Тени покачивались за деревьями, солдаты месили сапогами податливую глину. Несколько человек шли по лесу, под ногами у них трещали и ломались сырые ветки. Кто-то оступился, выругался. Другой засмеялся. Мол, что, Курт, русская земля уже не держит? Третий предположил, что ничего ужасного до завтрашнего обеда не произойдет. Русские снова полезут в прорыв по горам своих трупов, артиллерия их будет методично избивать, добегут считаные единицы, и пехоте не придется напрягаться, чтобы отразить эту атаку. Почему эти русские так просто отдают свои жизни, причем не только рядовые, но и командиры? Чем их не устраивает, например, сытый германский плен?

Шубин стиснул зубы.

Русские солдаты в этих проклятых болотах у Мясного Бора гибли тысячами, и немцы не могли понять, зачем они это делали.

Лежать разведчикам пришлось долго. Фрицы уходили с ленцой, никуда не спеша.

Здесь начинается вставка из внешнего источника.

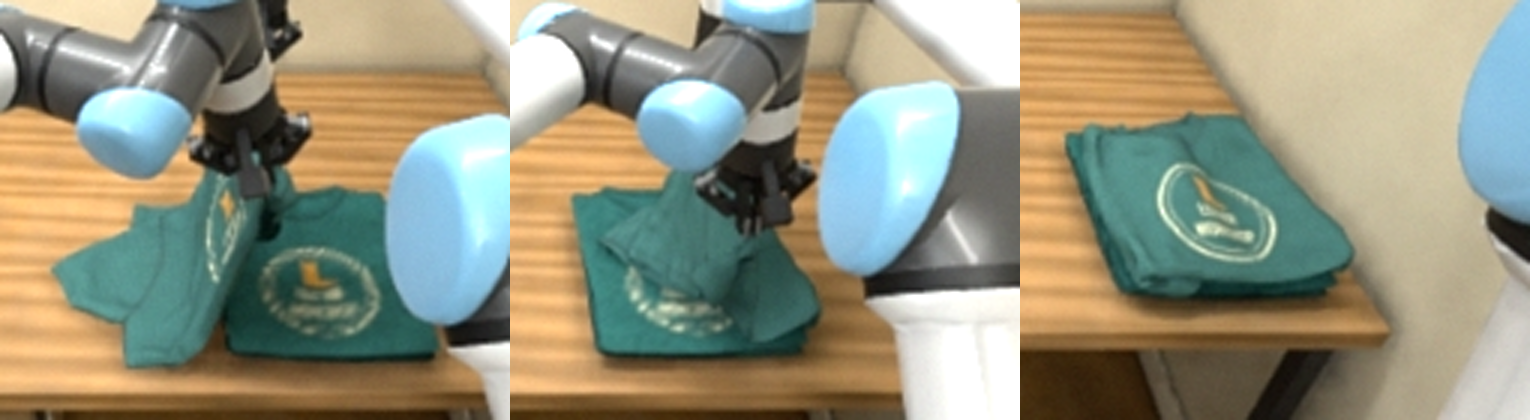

Когда шум затих, группа пришла в движение, но вскоре уперлась в неодолимую преграду из бурелома и колючих веток. Штурмовать эти залежи можно было до утра.

Шубин рискнул вывести людей на опушку. Немцы ушли оттуда, там никого не осталось. Дымились недогоревшие кострища, валялись обрывки бинтов, упаковки от еды, пустые сигаретные пачки.

Несколько минут группа рискованно маячила на юру, потом опять растворилась в лесу.

Невдалеке пролегала проселочная дорога до деревни Листвянка. Согласно вводным данным, все ее жители ушли с отступившими советскими войсками. От соседнего Приютова три недели назад остались одни головешки.

«Спасибо унтер-офицеру. Даже неловко, что пришлось убить его. Маршрут, описанный им, оказался верным. Прогулка через тернии не пропала даром», – подумал Глеб.

Собаки теперь лаяли на всю округу. Этот квадрат местности почему-то охранялся, как ставка Гитлера.

Боровик, идущий в авангарде, широкоплечий, исполнительный, но временами туго соображающий, повалился в траву, а прямо перед ним грозно залаяла овчарка. Она рвалась с поводка, тянула за собой солдата, явно почуяла чужака. Боровик энергично отползал к кромке леса.

Подбежали еще два фрица, всматривались в темноту. Лезть в растительное месиво им как-то не хотелось. Зажегся фонарь, холодный луч забегал по кустам и деревьям.

– Что там, Курт?

– Не знаю, собака взбесилась.

Простучала автоматная очередь, расшвыряла ветки. Разведчики затаились, не подавали признаков жизни. Овчарка успокоилась, стала глухо ворчать. Очевидно, запах чужака смешался с пороховой гарью.

Немцы решили, что все в порядке, ложная тревога.

– Это заяц, Курт, его почуяла твоя псина! Здесь не могут появиться русские, им для этого не хватит ума!

Солдат оттаскивал от леса собаку. Она, продолжая глухо рычать, трусила за своим хозяином. Голоса смолкли.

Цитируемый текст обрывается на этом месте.